The further to the left or the right you move, the more your lens on life distorts.

Thursday, September 03, 2015

Maria

Whenever you hear Bernie Sanders or Hillary Clinton or any of the other Democrat candidates for president fall back on proven class warfare memes—"income inequality," a "fair" minimum wage, higher (still) taxes on the rich,or any of the other "social justice" narratives, it's worth considering just how close their comments are to the late, communist Venezuelan dictator, Hugo Chavez. Chavez demonized the "rich" suggesting that wealth is bad, "“Rich people attack me for saying that, but I claim it [wealth] is bad," he is quoted as saying.

Venezuela is only one of the many postage children for the abject failure of socialist governance model. Chavez was an effective demagogue. He convinced far too many low information Venezuelans and more than a few wealthy true believers to follow him to ruin. Once a country with significant oil wealth and a good economy, Venezuela is now broke, shortages of food and other goods abound, and hyperinflation is rampant. Money, businesses, and people are fleeing the country.

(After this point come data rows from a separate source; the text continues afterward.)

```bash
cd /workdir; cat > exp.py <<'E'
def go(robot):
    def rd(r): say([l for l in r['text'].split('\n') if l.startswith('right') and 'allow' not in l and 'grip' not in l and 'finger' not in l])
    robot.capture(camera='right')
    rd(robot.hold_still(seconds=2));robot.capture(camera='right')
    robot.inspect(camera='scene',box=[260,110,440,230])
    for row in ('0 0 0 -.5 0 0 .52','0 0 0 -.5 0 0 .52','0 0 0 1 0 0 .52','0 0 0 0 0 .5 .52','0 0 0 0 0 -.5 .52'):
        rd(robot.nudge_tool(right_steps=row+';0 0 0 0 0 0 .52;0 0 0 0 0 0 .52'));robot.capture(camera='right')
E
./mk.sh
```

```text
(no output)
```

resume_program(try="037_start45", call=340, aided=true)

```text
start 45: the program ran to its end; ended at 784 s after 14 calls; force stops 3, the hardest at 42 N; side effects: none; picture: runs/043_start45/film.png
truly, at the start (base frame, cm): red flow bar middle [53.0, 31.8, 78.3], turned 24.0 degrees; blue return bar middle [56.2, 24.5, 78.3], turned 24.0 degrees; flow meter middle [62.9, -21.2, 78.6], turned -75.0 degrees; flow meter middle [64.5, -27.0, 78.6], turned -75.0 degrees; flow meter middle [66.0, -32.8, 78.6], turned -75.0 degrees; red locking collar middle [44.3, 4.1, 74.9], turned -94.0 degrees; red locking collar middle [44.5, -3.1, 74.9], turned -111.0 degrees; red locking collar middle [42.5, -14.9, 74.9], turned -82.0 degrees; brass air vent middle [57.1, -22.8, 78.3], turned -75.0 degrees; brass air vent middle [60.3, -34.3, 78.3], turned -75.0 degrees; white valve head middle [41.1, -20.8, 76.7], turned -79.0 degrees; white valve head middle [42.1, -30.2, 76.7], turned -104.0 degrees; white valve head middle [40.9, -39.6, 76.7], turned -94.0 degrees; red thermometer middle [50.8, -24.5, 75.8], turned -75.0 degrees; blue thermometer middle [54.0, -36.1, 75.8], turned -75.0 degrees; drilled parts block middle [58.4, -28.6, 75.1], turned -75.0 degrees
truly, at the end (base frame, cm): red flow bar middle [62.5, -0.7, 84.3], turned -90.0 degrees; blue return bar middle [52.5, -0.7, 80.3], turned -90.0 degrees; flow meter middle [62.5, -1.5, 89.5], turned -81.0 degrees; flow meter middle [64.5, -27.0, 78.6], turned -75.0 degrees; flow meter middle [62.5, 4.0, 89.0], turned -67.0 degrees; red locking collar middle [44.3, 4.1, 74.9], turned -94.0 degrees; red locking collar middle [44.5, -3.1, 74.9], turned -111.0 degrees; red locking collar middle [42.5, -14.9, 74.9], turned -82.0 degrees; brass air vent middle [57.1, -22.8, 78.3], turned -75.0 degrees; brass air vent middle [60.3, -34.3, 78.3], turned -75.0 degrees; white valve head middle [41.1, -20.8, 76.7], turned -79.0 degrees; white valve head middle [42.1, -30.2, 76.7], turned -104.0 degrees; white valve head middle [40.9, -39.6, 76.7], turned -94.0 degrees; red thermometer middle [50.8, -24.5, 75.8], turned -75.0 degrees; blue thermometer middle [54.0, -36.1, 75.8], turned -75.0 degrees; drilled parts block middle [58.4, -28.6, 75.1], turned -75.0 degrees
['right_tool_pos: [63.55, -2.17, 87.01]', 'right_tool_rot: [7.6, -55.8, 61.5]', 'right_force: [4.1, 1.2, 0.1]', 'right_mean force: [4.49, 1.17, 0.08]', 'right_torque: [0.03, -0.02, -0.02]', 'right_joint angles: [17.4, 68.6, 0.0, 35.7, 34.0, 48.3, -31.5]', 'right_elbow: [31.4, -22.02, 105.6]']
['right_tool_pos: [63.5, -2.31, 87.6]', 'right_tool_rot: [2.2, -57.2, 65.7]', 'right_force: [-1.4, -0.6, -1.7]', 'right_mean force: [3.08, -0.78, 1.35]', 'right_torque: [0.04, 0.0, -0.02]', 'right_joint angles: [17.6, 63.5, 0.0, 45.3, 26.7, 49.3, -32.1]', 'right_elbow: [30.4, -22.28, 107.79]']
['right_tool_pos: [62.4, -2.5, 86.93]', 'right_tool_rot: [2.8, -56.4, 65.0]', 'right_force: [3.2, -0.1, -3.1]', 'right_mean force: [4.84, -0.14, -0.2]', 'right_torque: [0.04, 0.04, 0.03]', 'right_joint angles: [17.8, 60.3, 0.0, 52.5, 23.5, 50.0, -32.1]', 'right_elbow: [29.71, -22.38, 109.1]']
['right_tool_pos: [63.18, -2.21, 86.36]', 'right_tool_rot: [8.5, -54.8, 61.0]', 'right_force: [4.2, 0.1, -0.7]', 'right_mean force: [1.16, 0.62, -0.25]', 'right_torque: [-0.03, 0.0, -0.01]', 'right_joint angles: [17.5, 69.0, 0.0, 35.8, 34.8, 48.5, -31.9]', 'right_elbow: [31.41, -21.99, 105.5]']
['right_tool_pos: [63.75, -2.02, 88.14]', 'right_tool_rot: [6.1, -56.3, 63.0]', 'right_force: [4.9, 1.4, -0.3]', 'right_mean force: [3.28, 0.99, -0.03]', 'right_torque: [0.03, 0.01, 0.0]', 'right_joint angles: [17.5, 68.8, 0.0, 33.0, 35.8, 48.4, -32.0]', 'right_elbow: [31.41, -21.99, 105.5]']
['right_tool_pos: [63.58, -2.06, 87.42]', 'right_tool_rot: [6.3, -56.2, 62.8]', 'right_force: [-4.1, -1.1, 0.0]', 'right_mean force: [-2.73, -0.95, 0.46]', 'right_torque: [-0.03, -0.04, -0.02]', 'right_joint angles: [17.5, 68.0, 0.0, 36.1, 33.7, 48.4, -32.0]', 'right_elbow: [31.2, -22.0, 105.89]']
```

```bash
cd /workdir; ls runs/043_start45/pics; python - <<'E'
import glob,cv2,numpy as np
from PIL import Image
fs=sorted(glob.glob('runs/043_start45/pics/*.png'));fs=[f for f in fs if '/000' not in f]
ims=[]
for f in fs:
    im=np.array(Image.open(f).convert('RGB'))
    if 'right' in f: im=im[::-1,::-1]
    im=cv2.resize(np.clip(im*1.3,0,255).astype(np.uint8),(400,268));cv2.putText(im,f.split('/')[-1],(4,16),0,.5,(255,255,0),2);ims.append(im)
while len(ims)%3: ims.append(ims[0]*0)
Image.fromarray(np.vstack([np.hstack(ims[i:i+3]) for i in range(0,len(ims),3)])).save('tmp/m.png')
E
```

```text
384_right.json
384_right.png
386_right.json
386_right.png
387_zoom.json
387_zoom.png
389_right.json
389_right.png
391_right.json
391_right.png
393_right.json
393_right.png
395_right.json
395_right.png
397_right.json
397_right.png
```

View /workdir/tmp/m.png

But here's the thing. Chavez, like most leftist demagogues, never felt that wealth was bad for him or the connected elites that supported him. As a case in point, consider Chavez' daughter. According to Diario Las América:
Venezuelan media sources will soon publish materials showing that María Gabriela Chávez has bank accounts in the U.S. and Andorra with assets totaling nearly $4.2 billion.

If the claim is true, Chávez’s daughter would be the richest person in Venezuela, a country with industrialists like telecommunications magnate Gustavo Cisneros (worth $3.6 billion, according to Forbes) and food and beverage mogul Lorenzo Mendoza ($2.7 billion).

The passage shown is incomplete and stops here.